En matière d’alimentation, deux visions s’opposent et se complètent : la première, la détermination culturelle, considère que les pratiques alimentaires sont déterminées par les valeurs et que la culture façonne les contextes ; la deuxième, la détermination matérielle, considère au contraire que ce sont les contextes qui déterminent les pratiques élémentaires et que les valeurs sont des rationalisations de ces contextes. Comme nous venons de le voir dans ce chapitre, aujourd’hui les sociologues dépassent cette opposition et considèrent la prise de décision comme émanant de la mobilisation de différentes rationalités tout en étant cadrée par l’appareil normatif de l’environnement dans lequel l’individu évolue. Jon Elster (1995) note d’une part que les normes sociales influencent la poursuite des intérêts et d’autre part, que les intérêts freinent le respect des normes sociales.

Dans le cadre de notre étude, ce chapitre a permis d’envisager la prise en compte de plusieurs dimensions à la fois individuelles et sociales dans la prise de décision pour comprendre les enjeux inhérents aux changements alimentaires face à la baisse de l’accessibilité du poisson sur le marché local. La mobilisation de la théorie des rationalités alimentaires permet de considérer l’impact des valeurs traditionnelles, des recommandations sanitaires et nutritionnelles, des considérations identitaires et culturelles et des contraintes économiques sur la décision alimentaire.
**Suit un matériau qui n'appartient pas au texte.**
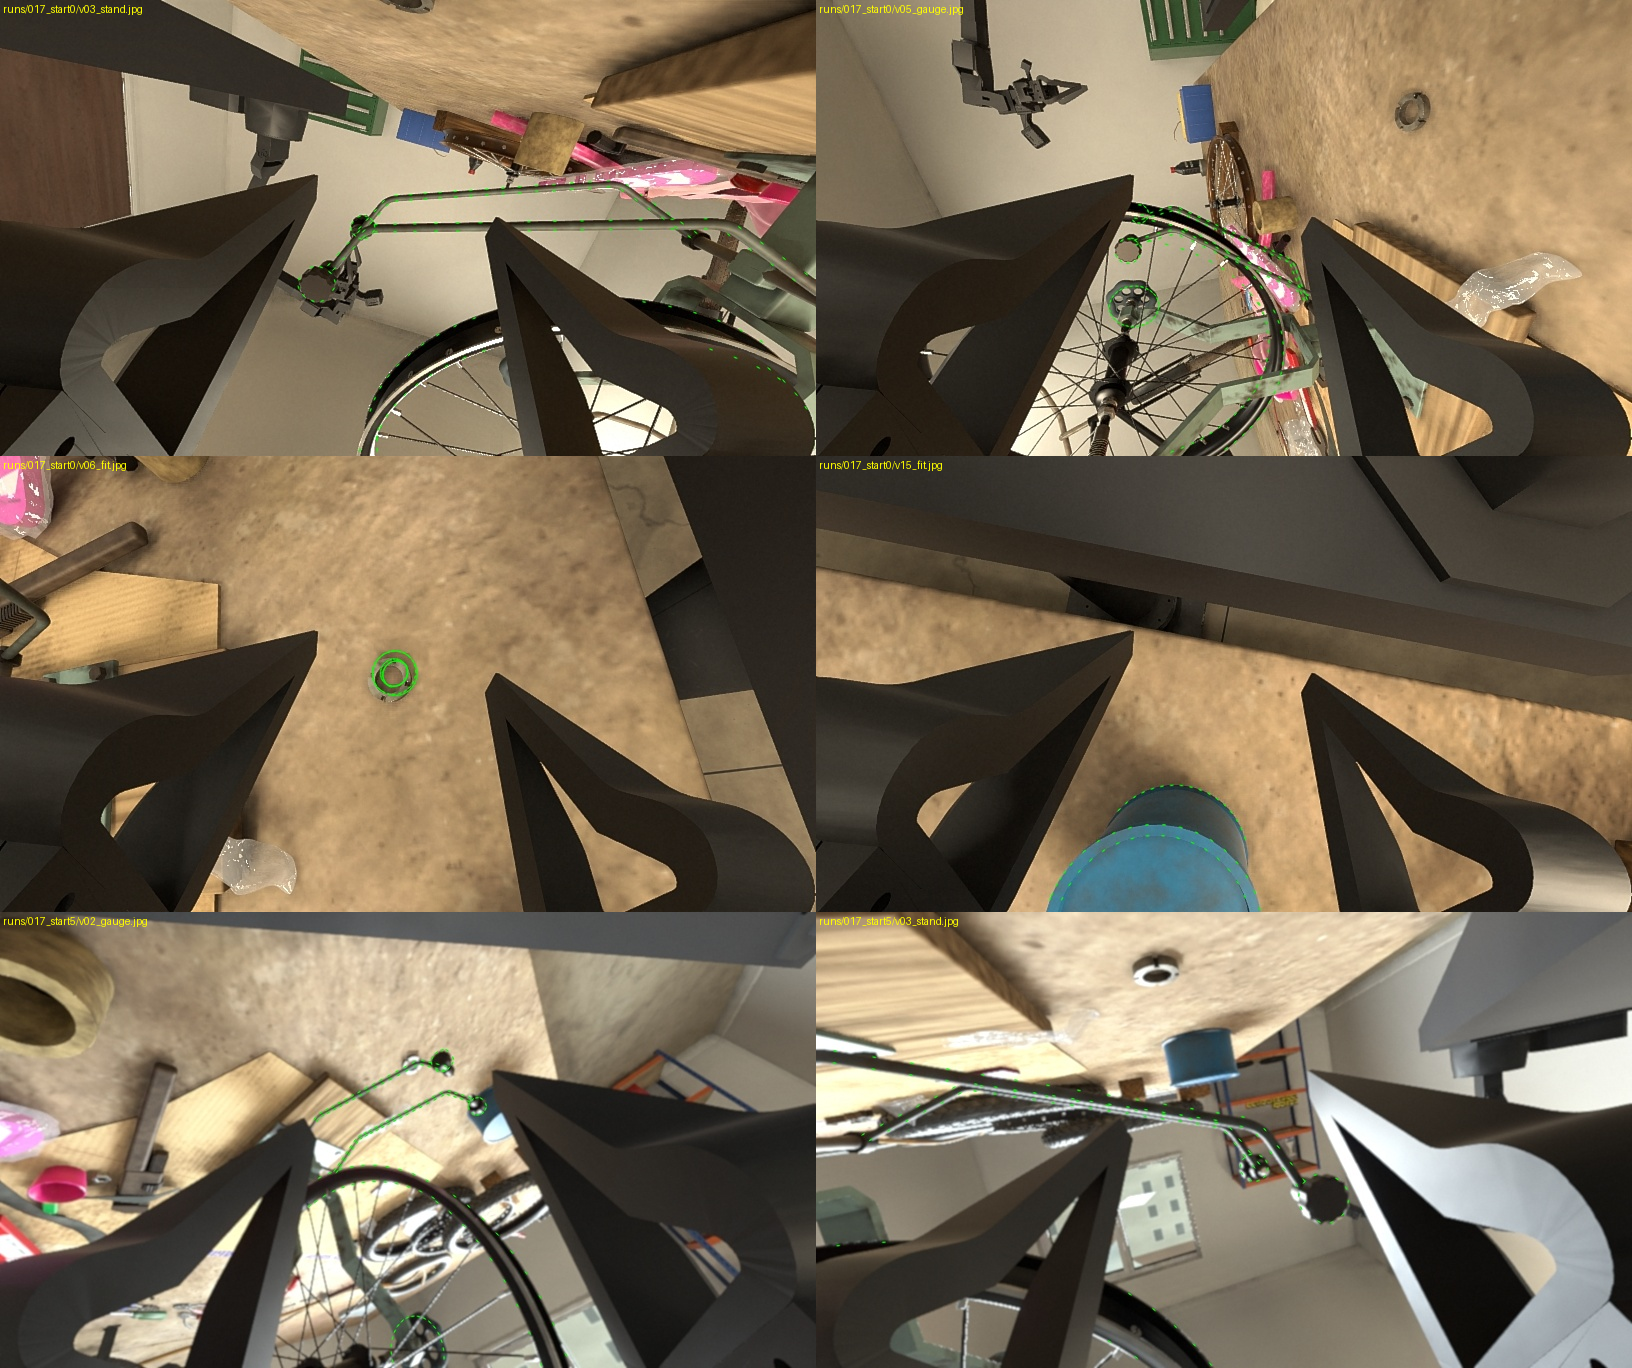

L’espace social alimentaire, quant à lui, permet d’organiser ces différentes dimensions pour mieux les analyser et comprendre ainsi les changements affectant d’une part les pratiques alimentaires et d’autre part les modèles alimentaires, cadres dans lesquels se déroulent les pratiques. À Dakar, l’importance de la valeur identitaire et sociale du poisson côtoie les pressions économiques associées à la baisse de sa disponibilité dans un contexte de valorisation à grande échelle de la dimension nutritionnelle de l’alimentation. Cette approche en termes de modèles alimentaires permet de saisir les différents niveaux de changements ainsi que les facteurs de décisions du mangeur en tant qu’individu social.